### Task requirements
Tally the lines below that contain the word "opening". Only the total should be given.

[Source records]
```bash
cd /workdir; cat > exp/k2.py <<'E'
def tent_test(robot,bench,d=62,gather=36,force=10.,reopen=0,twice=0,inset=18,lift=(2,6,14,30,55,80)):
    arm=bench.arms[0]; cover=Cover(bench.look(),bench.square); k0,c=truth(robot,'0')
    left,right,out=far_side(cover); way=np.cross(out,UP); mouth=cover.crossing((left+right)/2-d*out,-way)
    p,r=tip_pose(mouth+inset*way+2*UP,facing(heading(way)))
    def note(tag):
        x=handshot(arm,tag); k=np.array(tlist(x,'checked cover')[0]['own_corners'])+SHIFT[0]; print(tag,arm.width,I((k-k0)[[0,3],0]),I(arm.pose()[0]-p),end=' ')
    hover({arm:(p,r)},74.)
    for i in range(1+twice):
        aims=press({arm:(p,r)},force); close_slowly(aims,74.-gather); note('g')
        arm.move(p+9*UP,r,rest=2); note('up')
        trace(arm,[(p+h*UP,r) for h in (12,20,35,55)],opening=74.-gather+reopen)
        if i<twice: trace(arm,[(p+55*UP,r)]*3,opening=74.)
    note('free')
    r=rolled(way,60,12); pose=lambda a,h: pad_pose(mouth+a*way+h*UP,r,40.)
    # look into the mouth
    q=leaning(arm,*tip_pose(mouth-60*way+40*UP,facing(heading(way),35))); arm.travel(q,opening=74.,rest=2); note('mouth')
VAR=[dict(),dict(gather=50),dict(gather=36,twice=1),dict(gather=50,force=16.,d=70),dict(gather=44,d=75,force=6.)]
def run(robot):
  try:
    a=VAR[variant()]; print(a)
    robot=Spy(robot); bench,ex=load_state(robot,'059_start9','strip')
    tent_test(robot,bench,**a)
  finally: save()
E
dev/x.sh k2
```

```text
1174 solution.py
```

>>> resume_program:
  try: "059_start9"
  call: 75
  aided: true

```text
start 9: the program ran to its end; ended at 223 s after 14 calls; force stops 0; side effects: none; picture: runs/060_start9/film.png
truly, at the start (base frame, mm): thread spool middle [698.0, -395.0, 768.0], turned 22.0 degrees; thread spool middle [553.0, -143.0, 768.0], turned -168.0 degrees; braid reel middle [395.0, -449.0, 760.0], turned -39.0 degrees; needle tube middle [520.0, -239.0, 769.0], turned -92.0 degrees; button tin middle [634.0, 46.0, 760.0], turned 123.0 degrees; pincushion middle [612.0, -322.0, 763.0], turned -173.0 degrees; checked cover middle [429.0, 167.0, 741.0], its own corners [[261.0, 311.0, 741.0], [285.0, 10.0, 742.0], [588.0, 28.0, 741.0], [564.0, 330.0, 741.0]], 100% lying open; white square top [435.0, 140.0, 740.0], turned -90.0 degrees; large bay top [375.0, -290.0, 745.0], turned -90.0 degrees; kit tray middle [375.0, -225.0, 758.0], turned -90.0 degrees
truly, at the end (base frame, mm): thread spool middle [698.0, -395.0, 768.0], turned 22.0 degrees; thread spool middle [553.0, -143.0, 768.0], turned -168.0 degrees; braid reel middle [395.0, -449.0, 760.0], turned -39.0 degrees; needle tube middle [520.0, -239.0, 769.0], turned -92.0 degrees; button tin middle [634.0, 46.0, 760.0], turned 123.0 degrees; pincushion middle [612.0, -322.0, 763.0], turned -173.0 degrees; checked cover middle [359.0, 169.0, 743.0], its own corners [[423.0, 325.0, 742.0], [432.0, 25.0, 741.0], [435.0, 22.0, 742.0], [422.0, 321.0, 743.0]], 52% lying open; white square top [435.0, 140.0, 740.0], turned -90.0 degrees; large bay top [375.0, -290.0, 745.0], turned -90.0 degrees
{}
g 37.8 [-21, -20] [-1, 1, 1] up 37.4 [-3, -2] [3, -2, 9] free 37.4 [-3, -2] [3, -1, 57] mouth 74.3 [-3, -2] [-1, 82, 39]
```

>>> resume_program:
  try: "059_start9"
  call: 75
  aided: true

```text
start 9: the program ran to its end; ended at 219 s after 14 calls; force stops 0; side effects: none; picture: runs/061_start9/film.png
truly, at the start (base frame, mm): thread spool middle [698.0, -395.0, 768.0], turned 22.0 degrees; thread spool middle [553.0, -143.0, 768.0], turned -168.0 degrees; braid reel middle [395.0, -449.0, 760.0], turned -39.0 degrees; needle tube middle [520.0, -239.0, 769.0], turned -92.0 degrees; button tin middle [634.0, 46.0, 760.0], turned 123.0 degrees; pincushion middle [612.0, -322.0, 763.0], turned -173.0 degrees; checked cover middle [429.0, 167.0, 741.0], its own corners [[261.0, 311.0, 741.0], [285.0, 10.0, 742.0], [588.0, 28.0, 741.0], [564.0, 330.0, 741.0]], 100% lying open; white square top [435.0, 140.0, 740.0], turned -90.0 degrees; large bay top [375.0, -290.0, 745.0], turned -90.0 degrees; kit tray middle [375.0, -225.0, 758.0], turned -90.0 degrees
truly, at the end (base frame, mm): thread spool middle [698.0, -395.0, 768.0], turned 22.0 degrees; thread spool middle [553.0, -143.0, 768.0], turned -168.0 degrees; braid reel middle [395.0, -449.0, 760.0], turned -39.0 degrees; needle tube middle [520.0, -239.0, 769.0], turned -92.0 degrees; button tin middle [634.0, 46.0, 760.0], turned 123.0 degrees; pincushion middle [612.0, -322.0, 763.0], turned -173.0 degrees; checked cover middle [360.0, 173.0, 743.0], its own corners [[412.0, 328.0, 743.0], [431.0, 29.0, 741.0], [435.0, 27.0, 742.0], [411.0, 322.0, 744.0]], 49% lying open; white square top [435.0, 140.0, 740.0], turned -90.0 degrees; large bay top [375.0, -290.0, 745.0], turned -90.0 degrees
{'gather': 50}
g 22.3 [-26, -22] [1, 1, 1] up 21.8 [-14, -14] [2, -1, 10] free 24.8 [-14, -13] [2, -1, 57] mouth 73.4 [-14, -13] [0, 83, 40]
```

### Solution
3